Конечно, может быть, генерал очень преувеличивал царствовавшее в военных школах тридцатых годов растление, или, по крайней мере, дурное мнение о корпусах принадлежало ему единолично? Но генерал ручался, что "не один он так думает, и перечислил несколько лиц из важных государственных особ, недовольных общественным в то время воспитанием".
Это "святое недовольство" и породило мысль о достославном институте, о котором на сей раз получаем возможность узнать кое-что настоящее.
ГЛАВА ПЯТАЯ
"Шестеро из важных лиц - отцы детей, размышляя об образовании своих сыновей, положили учредить особый институт домашний.
Из "важных лиц", единомысленных и дружественных Копцевичу, в записках Исмайлова упоминается один только обер-прокурор синода князь Пётр Сергеевич Мещерский, родитель издателя "Гражданина". (Прим автора.)
С общего совета составили проект; наняли прекрасный дом; пригласили отличных учителей; на содержание института определили по 5000 руб. ассигнациями в год с каждого воспитанника; главный надзор за ходом учения и образом жизни воспитанников и вообще всю дирекцию института приняли на себя непосредственно, и по очереди каждый из нас в свою неделю должен был посещать институт раз или два в день, непременно требовал отчёта в успехах и поведении учеников: просматривать лекции преподавателей и давать приказы, направляя всё к общей цели заведения.
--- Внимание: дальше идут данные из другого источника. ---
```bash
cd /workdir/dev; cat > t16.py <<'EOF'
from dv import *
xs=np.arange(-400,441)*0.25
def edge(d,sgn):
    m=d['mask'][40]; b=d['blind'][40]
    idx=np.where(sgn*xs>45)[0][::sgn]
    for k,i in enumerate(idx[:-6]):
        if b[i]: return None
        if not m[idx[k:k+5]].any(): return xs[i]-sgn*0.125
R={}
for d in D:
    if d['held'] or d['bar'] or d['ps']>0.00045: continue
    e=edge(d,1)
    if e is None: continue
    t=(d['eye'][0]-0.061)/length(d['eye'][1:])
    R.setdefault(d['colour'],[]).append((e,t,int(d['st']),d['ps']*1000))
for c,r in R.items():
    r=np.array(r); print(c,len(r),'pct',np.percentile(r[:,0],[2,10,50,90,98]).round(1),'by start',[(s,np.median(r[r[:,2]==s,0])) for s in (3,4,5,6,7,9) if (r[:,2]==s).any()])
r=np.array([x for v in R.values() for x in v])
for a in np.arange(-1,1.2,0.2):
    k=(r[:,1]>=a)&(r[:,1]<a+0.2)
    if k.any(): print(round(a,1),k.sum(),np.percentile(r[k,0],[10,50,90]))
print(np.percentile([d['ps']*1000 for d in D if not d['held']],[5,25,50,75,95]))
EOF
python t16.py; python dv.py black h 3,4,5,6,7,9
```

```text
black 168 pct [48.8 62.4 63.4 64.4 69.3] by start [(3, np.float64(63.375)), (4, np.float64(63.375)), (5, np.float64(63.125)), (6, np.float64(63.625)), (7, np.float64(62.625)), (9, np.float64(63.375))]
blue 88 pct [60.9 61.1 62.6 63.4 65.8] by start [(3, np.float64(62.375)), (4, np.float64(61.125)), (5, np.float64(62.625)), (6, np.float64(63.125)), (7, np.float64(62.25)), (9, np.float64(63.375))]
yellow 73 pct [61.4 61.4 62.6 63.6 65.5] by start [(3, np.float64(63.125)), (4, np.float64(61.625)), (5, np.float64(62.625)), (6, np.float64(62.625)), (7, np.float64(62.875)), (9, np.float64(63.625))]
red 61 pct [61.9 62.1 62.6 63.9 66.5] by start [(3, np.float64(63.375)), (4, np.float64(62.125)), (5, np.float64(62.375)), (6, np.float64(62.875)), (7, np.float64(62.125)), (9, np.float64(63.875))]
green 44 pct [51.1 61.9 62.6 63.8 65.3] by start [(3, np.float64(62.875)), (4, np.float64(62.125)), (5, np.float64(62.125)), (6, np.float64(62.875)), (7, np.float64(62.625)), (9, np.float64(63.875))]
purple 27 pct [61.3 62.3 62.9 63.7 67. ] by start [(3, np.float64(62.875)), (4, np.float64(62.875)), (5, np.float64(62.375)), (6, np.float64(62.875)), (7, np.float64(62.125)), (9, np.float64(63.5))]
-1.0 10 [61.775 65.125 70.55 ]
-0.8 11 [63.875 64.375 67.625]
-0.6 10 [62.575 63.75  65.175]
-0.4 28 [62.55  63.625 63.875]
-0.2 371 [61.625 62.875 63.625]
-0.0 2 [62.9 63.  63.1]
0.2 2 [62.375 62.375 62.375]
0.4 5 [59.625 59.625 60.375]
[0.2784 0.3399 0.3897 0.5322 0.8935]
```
Постоянный надзор вверили одному особому гувернёру и сверх того всякому воспитаннику дан был свой дядька и свой прислужник, через которых родители тоже могли наблюдать за своими детьми" (Терпигорев где-то рассказывает, как таковых дядек самих секли).
Словом, устроили "институт", какой прилично людям благорожденным, чтобы уберечь детей и от "Сеничкина яда", и от строгостей казённых заведений, где тогда благополучно секли.